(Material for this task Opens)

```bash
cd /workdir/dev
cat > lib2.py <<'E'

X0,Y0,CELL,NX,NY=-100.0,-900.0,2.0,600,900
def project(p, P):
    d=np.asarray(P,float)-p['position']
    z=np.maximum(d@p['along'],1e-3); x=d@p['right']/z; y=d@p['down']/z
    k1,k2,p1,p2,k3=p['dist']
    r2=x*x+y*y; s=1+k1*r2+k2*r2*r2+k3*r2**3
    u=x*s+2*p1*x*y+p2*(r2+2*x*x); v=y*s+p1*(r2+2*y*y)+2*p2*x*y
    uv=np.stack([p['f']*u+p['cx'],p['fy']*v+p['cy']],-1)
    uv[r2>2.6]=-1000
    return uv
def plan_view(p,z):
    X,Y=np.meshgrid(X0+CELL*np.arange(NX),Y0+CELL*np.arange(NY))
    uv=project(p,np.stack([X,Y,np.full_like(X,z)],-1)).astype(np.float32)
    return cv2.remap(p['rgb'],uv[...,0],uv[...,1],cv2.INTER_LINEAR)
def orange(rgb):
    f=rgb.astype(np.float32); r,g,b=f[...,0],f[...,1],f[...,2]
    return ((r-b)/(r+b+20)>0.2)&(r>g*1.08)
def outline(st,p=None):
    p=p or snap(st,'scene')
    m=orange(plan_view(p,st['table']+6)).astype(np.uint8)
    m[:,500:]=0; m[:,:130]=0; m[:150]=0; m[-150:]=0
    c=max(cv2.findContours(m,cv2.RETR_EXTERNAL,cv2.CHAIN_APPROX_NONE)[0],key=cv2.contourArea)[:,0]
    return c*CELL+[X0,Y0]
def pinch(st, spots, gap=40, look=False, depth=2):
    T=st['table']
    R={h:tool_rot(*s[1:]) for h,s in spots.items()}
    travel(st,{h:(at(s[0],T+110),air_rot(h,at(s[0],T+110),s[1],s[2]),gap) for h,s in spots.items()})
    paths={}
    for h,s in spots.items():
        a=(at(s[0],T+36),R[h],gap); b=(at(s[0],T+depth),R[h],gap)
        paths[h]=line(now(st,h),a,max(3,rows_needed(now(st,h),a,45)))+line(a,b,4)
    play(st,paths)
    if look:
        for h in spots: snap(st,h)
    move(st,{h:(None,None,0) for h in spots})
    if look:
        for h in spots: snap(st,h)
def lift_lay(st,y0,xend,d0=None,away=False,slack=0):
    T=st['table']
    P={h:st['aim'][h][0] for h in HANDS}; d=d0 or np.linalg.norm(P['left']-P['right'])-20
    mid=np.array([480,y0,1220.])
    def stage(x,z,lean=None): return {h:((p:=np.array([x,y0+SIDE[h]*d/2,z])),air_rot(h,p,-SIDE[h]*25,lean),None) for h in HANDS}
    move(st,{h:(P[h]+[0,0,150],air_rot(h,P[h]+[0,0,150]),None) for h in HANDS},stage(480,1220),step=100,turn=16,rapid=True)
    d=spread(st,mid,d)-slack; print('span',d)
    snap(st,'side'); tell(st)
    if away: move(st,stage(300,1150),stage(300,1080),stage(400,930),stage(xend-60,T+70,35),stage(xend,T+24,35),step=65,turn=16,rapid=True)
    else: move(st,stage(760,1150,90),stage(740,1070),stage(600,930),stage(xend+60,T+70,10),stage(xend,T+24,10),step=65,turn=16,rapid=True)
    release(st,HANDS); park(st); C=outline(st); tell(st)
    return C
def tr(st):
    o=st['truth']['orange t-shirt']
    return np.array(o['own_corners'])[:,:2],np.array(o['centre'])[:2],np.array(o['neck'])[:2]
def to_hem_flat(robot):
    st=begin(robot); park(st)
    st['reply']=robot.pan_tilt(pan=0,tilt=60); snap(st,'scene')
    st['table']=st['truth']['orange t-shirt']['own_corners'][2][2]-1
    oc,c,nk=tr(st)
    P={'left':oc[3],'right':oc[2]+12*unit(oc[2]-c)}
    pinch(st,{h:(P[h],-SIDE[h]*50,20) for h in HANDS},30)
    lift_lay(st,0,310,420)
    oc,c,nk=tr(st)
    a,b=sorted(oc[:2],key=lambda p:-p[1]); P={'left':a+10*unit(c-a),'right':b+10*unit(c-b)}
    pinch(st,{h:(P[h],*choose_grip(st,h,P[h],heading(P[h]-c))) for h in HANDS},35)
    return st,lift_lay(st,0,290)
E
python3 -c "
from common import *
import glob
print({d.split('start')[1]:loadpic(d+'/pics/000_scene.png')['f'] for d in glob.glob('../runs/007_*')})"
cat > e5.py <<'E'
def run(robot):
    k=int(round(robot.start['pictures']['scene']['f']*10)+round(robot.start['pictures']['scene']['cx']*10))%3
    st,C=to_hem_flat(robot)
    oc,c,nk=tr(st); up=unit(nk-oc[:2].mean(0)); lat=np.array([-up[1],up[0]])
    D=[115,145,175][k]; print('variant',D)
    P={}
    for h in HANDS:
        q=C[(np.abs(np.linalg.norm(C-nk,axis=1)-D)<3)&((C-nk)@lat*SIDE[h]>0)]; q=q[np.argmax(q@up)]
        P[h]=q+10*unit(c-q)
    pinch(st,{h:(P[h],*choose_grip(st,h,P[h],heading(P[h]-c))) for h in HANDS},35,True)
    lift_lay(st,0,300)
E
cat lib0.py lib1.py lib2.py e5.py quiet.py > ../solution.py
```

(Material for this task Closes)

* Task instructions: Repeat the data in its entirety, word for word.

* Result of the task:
```bash
cd /workdir/dev
cat > lib2.py <<'E'

X0,Y0,CELL,NX,NY=-100.0,-900.0,2.0,600,900
def project(p, P):
    d=np.asarray(P,float)-p['position']
    z=np.maximum(d@p['along'],1e-3); x=d@p['right']/z; y=d@p['down']/z
    k1,k2,p1,p2,k3=p['dist']
    r2=x*x+y*y; s=1+k1*r2+k2*r2*r2+k3*r2**3
    u=x*s+2*p1*x*y+p2*(r2+2*x*x); v=y*s+p1*(r2+2*y*y)+2*p2*x*y
    uv=np.stack([p['f']*u+p['cx'],p['fy']*v+p['cy']],-1)
    uv[r2>2.6]=-1000
    return uv
def plan_view(p,z):
    X,Y=np.meshgrid(X0+CELL*np.arange(NX),Y0+CELL*np.arange(NY))
    uv=project(p,np.stack([X,Y,np.full_like(X,z)],-1)).astype(np.float32)
    return cv2.remap(p['rgb'],uv[...,0],uv[...,1],cv2.INTER_LINEAR)
def orange(rgb):
    f=rgb.astype(np.float32); r,g,b=f[...,0],f[...,1],f[...,2]
    return ((r-b)/(r+b+20)>0.2)&(r>g*1.08)
def outline(st,p=None):
    p=p or snap(st,'scene')
    m=orange(plan_view(p,st['table']+6)).astype(np.uint8)
    m[:,500:]=0; m[:,:130]=0; m[:150]=0; m[-150:]=0
    c=max(cv2.findContours(m,cv2.RETR_EXTERNAL,cv2.CHAIN_APPROX_NONE)[0],key=cv2.contourArea)[:,0]
    return c*CELL+[X0,Y0]
def pinch(st, spots, gap=40, look=False, depth=2):
    T=st['table']
    R={h:tool_rot(*s[1:]) for h,s in spots.items()}
    travel(st,{h:(at(s[0],T+110),air_rot(h,at(s[0],T+110),s[1],s[2]),gap) for h,s in spots.items()})
    paths={}
    for h,s in spots.items():
        a=(at(s[0],T+36),R[h],gap); b=(at(s[0],T+depth),R[h],gap)
        paths[h]=line(now(st,h),a,max(3,rows_needed(now(st,h),a,45)))+line(a,b,4)
    play(st,paths)
    if look:
        for h in spots: snap(st,h)
    move(st,{h:(None,None,0) for h in spots})
    if look:
        for h in spots: snap(st,h)
def lift_lay(st,y0,xend,d0=None,away=False,slack=0):
    T=st['table']
    P={h:st['aim'][h][0] for h in HANDS}; d=d0 or np.linalg.norm(P['left']-P['right'])-20
    mid=np.array([480,y0,1220.])
    def stage(x,z,lean=None): return {h:((p:=np.array([x,y0+SIDE[h]*d/2,z])),air_rot(h,p,-SIDE[h]*25,lean),None) for h in HANDS}
    move(st,{h:(P[h]+[0,0,150],air_rot(h,P[h]+[0,0,150]),None) for h in HANDS},stage(480,1220),step=100,turn=16,rapid=True)
    d=spread(st,mid,d)-slack; print('span',d)
    snap(st,'side'); tell(st)
    if away: move(st,stage(300,1150),stage(300,1080),stage(400,930),stage(xend-60,T+70,35),stage(xend,T+24,35),step=65,turn=16,rapid=True)
    else: move(st,stage(760,1150,90),stage(740,1070),stage(600,930),stage(xend+60,T+70,10),stage(xend,T+24,10),step=65,turn=16,rapid=True)
    release(st,HANDS); park(st); C=outline(st); tell(st)
    return C
def tr(st):
    o=st['truth']['orange t-shirt']
    return np.array(o['own_corners'])[:,:2],np.array(o['centre'])[:2],np.array(o['neck'])[:2]
def to_hem_flat(robot):
    st=begin(robot); park(st)
    st['reply']=robot.pan_tilt(pan=0,tilt=60); snap(st,'scene')
    st['table']=st['truth']['orange t-shirt']['own_corners'][2][2]-1
    oc,c,nk=tr(st)
    P={'left':oc[3],'right':oc[2]+12*unit(oc[2]-c)}
    pinch(st,{h:(P[h],-SIDE[h]*50,20) for h in HANDS},30)
    lift_lay(st,0,310,420)
    oc,c,nk=tr(st)
    a,b=sorted(oc[:2],key=lambda p:-p[1]); P={'left':a+10*unit(c-a),'right':b+10*unit(c-b)}
    pinch(st,{h:(P[h],*choose_grip(st,h,P[h],heading(P[h]-c))) for h in HANDS},35)
    return st,lift_lay(st,0,290)
E
python3 -c "
from common import *
import glob
print({d.split('start')[1]:loadpic(d+'/pics/000_scene.png')['f'] for d in glob.glob('../runs/007_*')})"
cat > e5.py <<'E'
def run(robot):
    k=int(round(robot.start['pictures']['scene']['f']*10)+round(robot.start['pictures']['scene']['cx']*10))%3
    st,C=to_hem_flat(robot)
    oc,c,nk=tr(st); up=unit(nk-oc[:2].mean(0)); lat=np.array([-up[1],up[0]])
    D=[115,145,175][k]; print('variant',D)
    P={}
    for h in HANDS:
        q=C[(np.abs(np.linalg.norm(C-nk,axis=1)-D)<3)&((C-nk)@lat*SIDE[h]>0)]; q=q[np.argmax(q@up)]
        P[h]=q+10*unit(c-q)
    pinch(st,{h:(P[h],*choose_grip(st,h,P[h],heading(P[h]-c))) for h in HANDS},35,True)
    lift_lay(st,0,300)
E
cat lib0.py lib1.py lib2.py e5.py quiet.py > ../solution.py
```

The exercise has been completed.